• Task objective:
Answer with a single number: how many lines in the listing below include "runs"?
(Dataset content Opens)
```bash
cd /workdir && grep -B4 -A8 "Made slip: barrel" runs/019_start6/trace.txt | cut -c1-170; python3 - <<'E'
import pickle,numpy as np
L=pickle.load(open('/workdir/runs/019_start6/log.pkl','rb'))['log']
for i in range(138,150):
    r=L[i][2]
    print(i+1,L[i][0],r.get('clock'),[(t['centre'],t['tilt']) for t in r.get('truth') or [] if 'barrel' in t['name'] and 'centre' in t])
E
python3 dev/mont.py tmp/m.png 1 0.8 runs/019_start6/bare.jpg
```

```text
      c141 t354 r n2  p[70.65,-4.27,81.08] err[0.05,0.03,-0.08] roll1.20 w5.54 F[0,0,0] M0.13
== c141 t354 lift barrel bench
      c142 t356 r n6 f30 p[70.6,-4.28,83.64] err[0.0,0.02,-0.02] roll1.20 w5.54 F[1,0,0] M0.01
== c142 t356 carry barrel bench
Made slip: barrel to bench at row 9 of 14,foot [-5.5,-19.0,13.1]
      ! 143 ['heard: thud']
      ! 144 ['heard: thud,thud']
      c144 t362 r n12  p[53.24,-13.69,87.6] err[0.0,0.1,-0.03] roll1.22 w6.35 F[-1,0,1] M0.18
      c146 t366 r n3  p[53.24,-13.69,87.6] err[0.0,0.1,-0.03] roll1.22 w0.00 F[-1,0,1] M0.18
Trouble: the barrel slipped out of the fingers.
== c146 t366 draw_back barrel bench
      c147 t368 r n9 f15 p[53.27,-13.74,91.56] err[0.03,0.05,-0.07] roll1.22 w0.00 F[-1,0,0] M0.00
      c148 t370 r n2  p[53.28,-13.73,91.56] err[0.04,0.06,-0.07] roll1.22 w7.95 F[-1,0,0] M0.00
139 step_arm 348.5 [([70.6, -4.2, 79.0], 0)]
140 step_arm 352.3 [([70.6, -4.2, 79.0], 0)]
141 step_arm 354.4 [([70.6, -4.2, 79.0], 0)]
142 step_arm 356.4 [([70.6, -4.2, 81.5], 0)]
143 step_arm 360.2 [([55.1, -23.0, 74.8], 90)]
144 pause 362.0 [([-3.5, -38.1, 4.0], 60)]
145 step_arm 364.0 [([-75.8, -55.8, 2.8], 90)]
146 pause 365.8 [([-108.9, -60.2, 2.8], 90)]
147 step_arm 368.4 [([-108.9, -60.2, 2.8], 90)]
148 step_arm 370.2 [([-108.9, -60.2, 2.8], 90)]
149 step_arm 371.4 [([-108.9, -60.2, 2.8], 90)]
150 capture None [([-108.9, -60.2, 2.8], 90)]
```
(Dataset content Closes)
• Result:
3